Это было непостижимо, это грызло Зяблицева изнутри, однако нашелся и сугубо внешний раздражитель — в том месте, где соприкасались длинные и неухоженные волосы бездеятельного художника и жесткие воротники его пиджака и пальто. Да, да — без всякого смеха! Волосы там загибались, распатлывались, постоянно давали о себе знать и заставляли то одну, то другую руку едва ли не ежеминутно нелепо вздергиваться и поправлять их, что, впрочем, ни к чему не приводило. Из костюма Зяблицев вылезти уже не мог, самым нелепым и сверхъестественным образом страшась, что вынужден будет ходить нагишом. Оставалось обрезать волосы, но и для этого незначительного шага Зяблицеву в его теперешнем состоянии требовалась решительность едва не геройская. Нужно было отважиться переступить порог парикмахерской, этого еще одного общественного места, — о, сколько их уже вторглось в жизнь бывшего художника и именно своей публичностью, уравниловкой изводило его! — ведь раньше раз в полгода, а то и в год лохмы Зяблицеву подравнивали все те же натурщицы и жены приятелей–художников. Но теперь он выпал из их строптивого братства. В конечном итоге мужество требовалось Зяблицеву не для приятия того или иного из прейскурантных фасонов стрижки, а для финального признания своей нынешней отчужденности не только от искусства вообще, но даже и от живых его людей. И естественно потому, что Зяблицев оттягивал посещение цирюльного цеха — тянул, сколько мог. Ему ничего не стоило бы обкромсаться и самому, если бы такое вдруг понадобилось еще во время вдохновения, творчества и ношения свитеров, но теперь положение, то есть костюм, обязывало…

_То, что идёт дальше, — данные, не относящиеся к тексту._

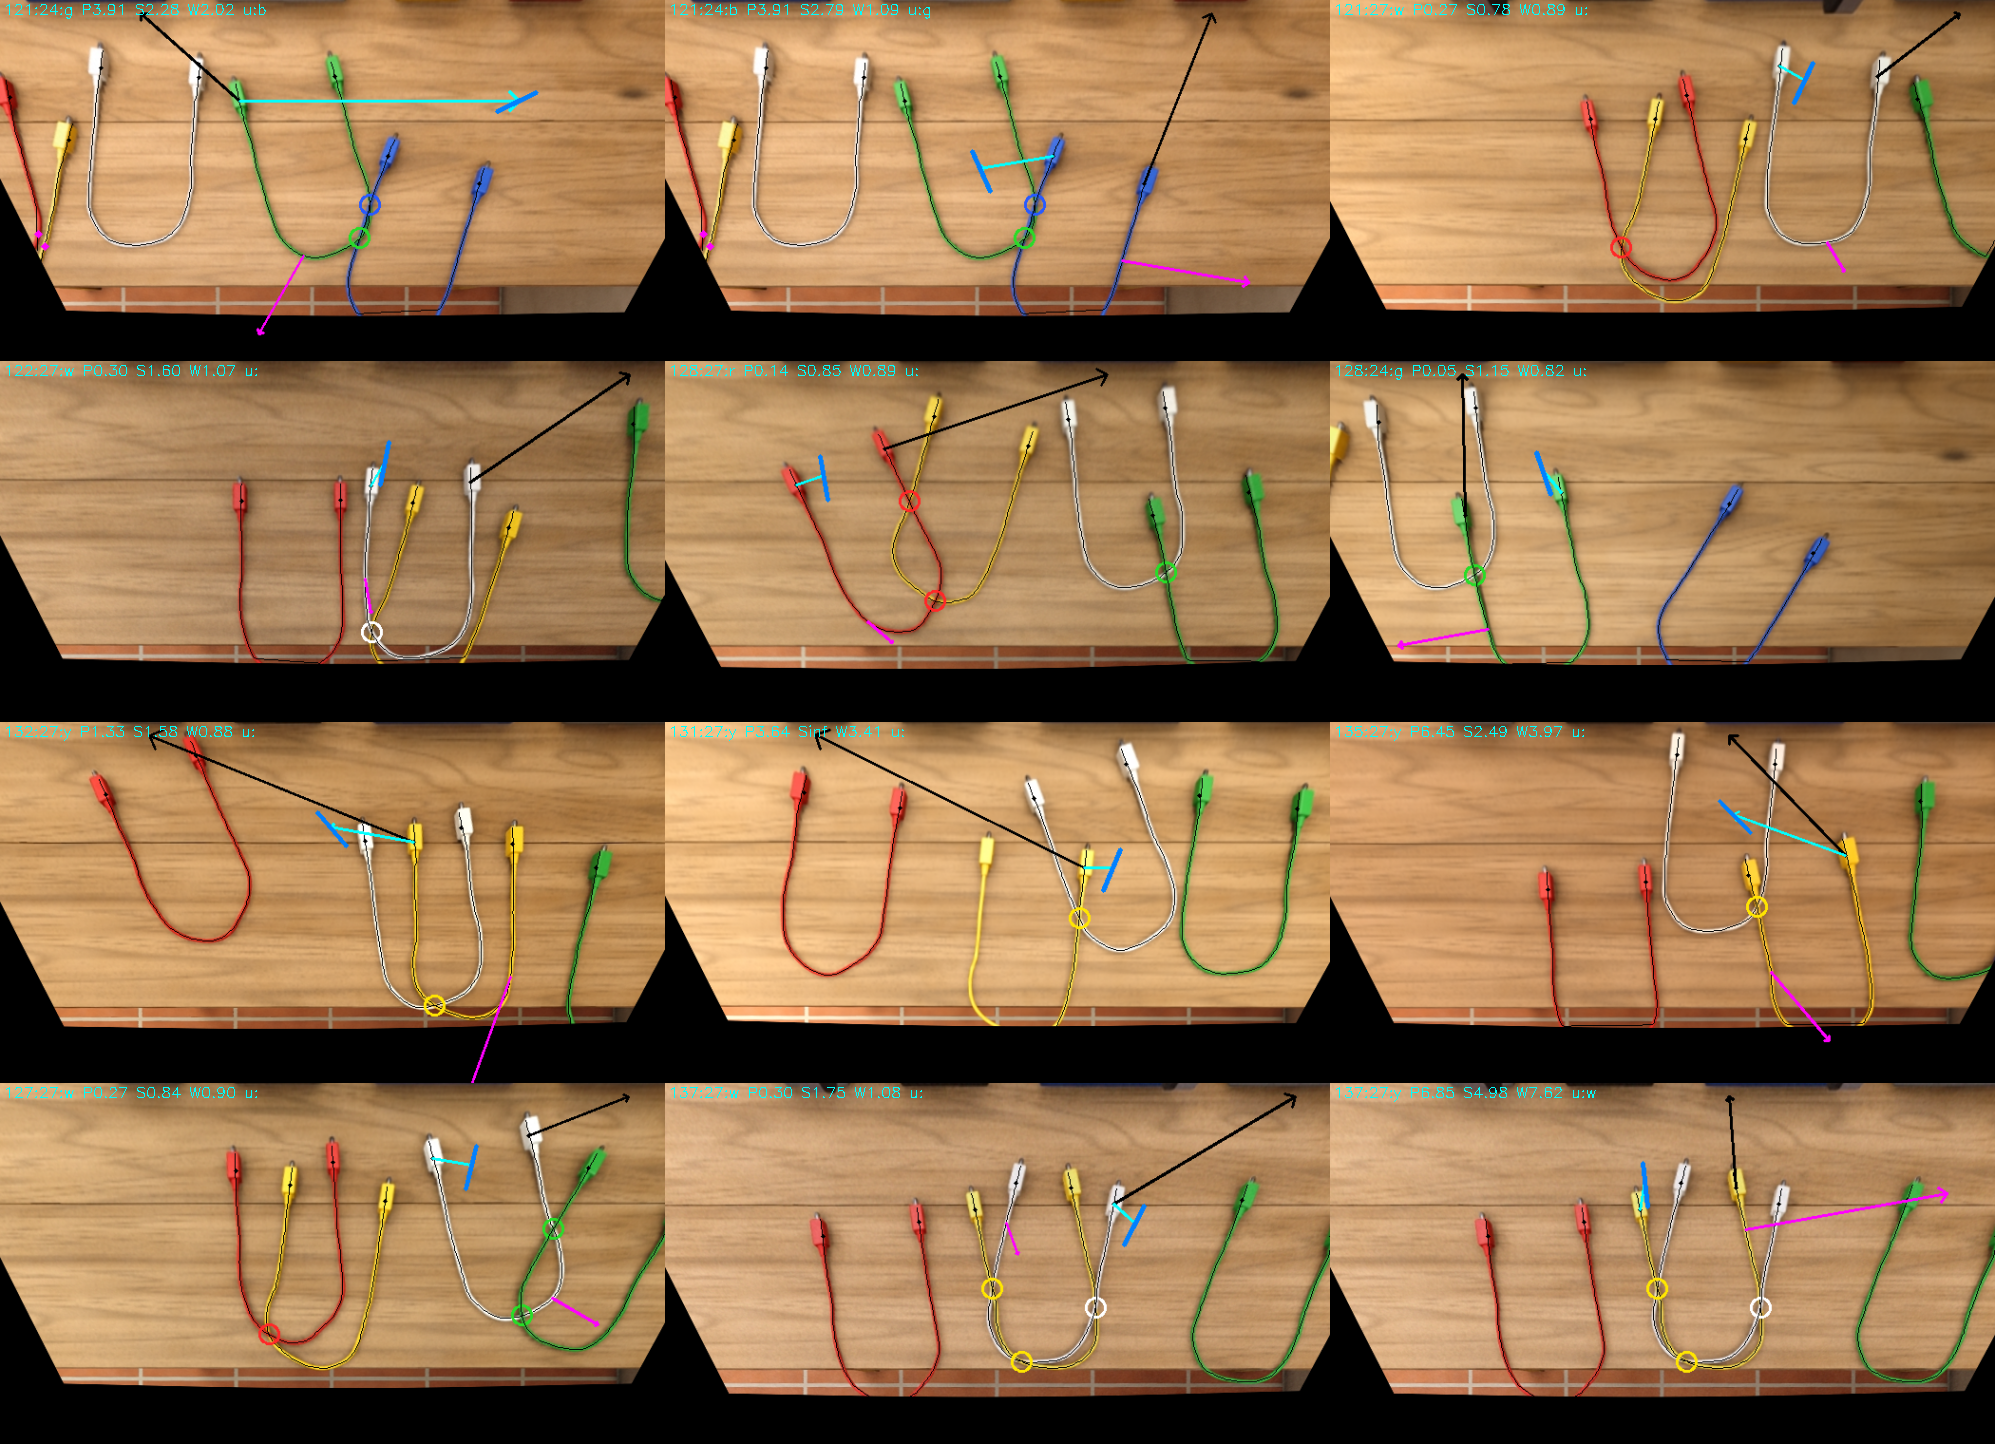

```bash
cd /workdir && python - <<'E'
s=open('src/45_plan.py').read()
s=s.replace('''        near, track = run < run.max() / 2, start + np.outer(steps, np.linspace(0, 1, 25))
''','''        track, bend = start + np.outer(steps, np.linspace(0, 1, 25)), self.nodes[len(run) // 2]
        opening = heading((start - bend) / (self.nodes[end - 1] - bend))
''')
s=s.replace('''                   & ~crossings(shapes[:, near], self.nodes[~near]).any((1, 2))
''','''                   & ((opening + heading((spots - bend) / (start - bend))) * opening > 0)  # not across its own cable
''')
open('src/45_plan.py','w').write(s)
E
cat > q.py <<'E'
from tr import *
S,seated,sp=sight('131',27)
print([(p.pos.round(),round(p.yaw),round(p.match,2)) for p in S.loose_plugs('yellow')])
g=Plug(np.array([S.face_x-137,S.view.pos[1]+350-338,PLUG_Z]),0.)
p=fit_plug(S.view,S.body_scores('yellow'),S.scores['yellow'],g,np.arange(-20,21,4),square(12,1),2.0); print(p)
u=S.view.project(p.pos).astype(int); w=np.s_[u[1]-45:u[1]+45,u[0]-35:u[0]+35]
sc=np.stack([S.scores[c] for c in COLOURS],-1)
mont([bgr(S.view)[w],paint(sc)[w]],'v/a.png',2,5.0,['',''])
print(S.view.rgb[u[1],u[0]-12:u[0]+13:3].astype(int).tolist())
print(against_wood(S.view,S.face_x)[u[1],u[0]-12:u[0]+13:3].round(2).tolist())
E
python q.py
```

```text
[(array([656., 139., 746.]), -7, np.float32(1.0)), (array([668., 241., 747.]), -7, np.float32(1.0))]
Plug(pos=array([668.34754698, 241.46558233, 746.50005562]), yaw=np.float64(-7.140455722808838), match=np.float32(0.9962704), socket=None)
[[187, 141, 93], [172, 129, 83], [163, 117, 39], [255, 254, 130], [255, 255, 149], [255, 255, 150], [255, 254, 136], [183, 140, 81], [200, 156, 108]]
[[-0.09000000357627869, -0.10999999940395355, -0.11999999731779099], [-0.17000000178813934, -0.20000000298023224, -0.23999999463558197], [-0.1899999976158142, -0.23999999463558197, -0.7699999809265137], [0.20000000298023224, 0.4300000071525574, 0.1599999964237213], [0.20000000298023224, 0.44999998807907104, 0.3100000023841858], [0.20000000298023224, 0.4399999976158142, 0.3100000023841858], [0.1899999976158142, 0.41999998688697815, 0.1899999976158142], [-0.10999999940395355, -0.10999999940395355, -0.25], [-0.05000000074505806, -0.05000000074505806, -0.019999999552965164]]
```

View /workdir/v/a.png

Тем временем наступили и прошли первомайские праздники — все, в этом году было аж четыре выходных дня. Не стоит напоминать — ибо наши жители еще не успели забыть, — какой неприятный сюрприз подготовила к этим дням погода. Правда, сейчас некоторые сомневаются, одна ли погода была виновата в том, — однако после…
Среди всех полутора миллионов жителей нашего города, страдавших от неожиданного холода и баснословного снегопада, мизерная кучка людей, знавших Зяблицева, наверняка — если не реально, то мысленно — пожала друг другу руки: они, мол, заблаговременно, вон еще когда отгадали смысл этого невиданного восклицательного знака — Зяблицева в костюме и пальто в начале бурной весны!.. Однако какой бы проницательностью, даже модной экстрасенсивностью ни тешились сейчас (ибо нужно было ведь противопоставить что–то свое, человеческое и объяснительно–утешительное внезапному атмосферному катаклизму) эти люди, они продолжали вести свое обычное, прежнее существование, а Зяблицев, видя снег на изумрудной зелени ранней листвы, видя белое небесного происхождения в соседстве с белым цветком диких груш и обоняя смесь запаха снежной свежести и тончайшего аромата грушевого цвета, снова и снова переживал свою художническую беспомощность.